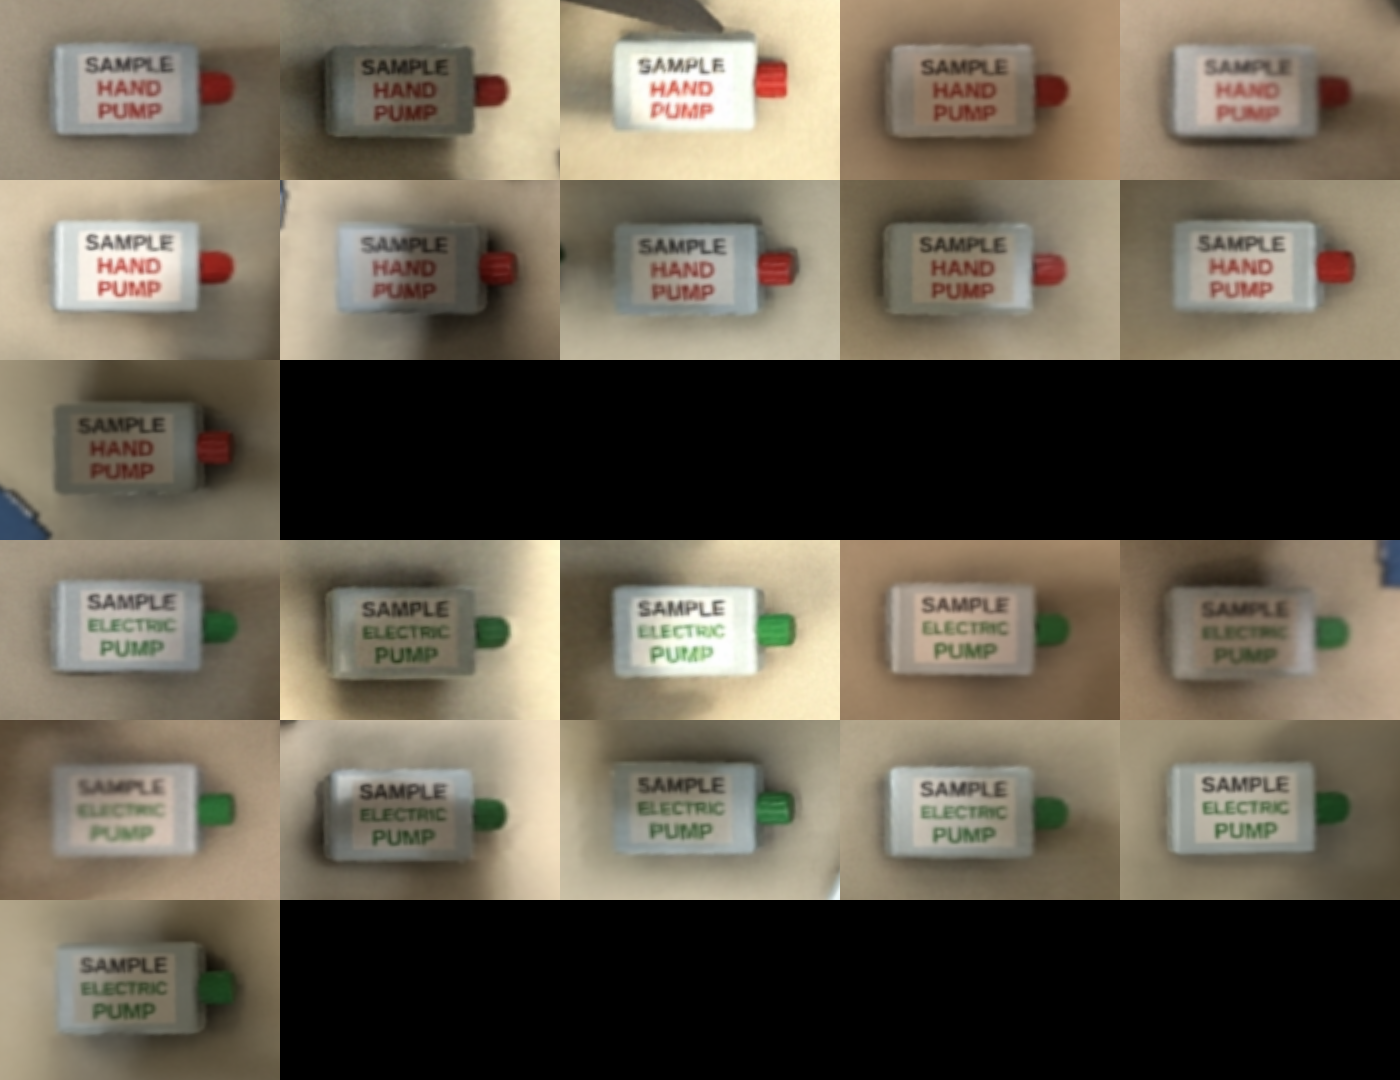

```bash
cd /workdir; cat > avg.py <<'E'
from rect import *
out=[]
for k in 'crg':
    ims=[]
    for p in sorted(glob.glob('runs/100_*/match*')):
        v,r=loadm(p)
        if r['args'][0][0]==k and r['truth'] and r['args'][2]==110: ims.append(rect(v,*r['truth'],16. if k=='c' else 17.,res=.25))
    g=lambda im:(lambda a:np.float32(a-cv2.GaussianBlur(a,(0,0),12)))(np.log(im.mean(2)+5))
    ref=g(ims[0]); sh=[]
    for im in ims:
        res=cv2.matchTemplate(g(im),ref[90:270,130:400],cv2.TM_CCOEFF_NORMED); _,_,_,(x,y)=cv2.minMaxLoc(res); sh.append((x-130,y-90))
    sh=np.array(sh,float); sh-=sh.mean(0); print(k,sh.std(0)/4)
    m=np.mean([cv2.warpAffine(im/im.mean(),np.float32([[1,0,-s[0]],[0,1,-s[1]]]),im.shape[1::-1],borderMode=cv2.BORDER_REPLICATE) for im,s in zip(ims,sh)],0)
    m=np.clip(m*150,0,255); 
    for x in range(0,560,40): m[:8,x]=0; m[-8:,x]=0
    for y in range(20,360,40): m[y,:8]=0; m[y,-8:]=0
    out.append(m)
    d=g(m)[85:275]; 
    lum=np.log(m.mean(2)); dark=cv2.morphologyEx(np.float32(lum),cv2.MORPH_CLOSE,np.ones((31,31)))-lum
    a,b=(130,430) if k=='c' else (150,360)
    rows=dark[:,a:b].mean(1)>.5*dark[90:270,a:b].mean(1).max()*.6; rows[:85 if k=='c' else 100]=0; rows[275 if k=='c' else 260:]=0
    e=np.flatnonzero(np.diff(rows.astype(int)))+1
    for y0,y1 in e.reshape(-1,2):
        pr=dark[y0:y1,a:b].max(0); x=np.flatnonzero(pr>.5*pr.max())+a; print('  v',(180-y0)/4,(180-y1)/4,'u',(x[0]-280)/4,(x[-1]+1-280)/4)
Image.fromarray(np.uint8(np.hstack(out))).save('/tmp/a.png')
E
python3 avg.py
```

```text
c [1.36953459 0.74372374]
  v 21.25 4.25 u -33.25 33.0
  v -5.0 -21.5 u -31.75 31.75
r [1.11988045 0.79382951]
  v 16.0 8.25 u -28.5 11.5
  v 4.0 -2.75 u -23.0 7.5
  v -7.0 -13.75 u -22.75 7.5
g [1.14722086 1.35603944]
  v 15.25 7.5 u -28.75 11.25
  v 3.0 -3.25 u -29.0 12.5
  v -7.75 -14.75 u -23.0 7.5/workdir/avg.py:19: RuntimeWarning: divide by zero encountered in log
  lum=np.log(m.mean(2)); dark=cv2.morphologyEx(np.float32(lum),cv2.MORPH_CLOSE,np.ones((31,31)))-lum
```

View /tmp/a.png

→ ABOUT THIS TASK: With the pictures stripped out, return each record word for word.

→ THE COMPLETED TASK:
```bash
cd /workdir; cat > avg.py <<'E'
from rect import *
out=[]
for k in 'crg':
    ims=[]
    for p in sorted(glob.glob('runs/100_*/match*')):
        v,r=loadm(p)
        if r['args'][0][0]==k and r['truth'] and r['args'][2]==110: ims.append(rect(v,*r['truth'],16. if k=='c' else 17.,res=.25))
    g=lambda im:(lambda a:np.float32(a-cv2.GaussianBlur(a,(0,0),12)))(np.log(im.mean(2)+5))
    ref=g(ims[0]); sh=[]
    for im in ims:
        res=cv2.matchTemplate(g(im),ref[90:270,130:400],cv2.TM_CCOEFF_NORMED); _,_,_,(x,y)=cv2.minMaxLoc(res); sh.append((x-130,y-90))
    sh=np.array(sh,float); sh-=sh.mean(0); print(k,sh.std(0)/4)
    m=np.mean([cv2.warpAffine(im/im.mean(),np.float32([[1,0,-s[0]],[0,1,-s[1]]]),im.shape[1::-1],borderMode=cv2.BORDER_REPLICATE) for im,s in zip(ims,sh)],0)
    m=np.clip(m*150,0,255); 
    for x in range(0,560,40): m[:8,x]=0; m[-8:,x]=0
    for y in range(20,360,40): m[y,:8]=0; m[y,-8:]=0
    out.append(m)
    d=g(m)[85:275]; 
    lum=np.log(m.mean(2)); dark=cv2.morphologyEx(np.float32(lum),cv2.MORPH_CLOSE,np.ones((31,31)))-lum
    a,b=(130,430) if k=='c' else (150,360)
    rows=dark[:,a:b].mean(1)>.5*dark[90:270,a:b].mean(1).max()*.6; rows[:85 if k=='c' else 100]=0; rows[275 if k=='c' else 260:]=0
    e=np.flatnonzero(np.diff(rows.astype(int)))+1
    for y0,y1 in e.reshape(-1,2):
        pr=dark[y0:y1,a:b].max(0); x=np.flatnonzero(pr>.5*pr.max())+a; print('  v',(180-y0)/4,(180-y1)/4,'u',(x[0]-280)/4,(x[-1]+1-280)/4)
Image.fromarray(np.uint8(np.hstack(out))).save('/tmp/a.png')
E
python3 avg.py
```

```text
c [1.36953459 0.74372374]
  v 21.25 4.25 u -33.25 33.0
  v -5.0 -21.5 u -31.75 31.75
r [1.11988045 0.79382951]
  v 16.0 8.25 u -28.5 11.5
  v 4.0 -2.75 u -23.0 7.5
  v -7.0 -13.75 u -22.75 7.5
g [1.14722086 1.35603944]
  v 15.25 7.5 u -28.75 11.25
  v 3.0 -3.25 u -29.0 12.5
  v -7.75 -14.75 u -23.0 7.5/workdir/avg.py:19: RuntimeWarning: divide by zero encountered in log
  lum=np.log(m.mean(2)); dark=cv2.morphologyEx(np.float32(lum),cv2.MORPH_CLOSE,np.ones((31,31)))-lum
```

View /tmp/a.png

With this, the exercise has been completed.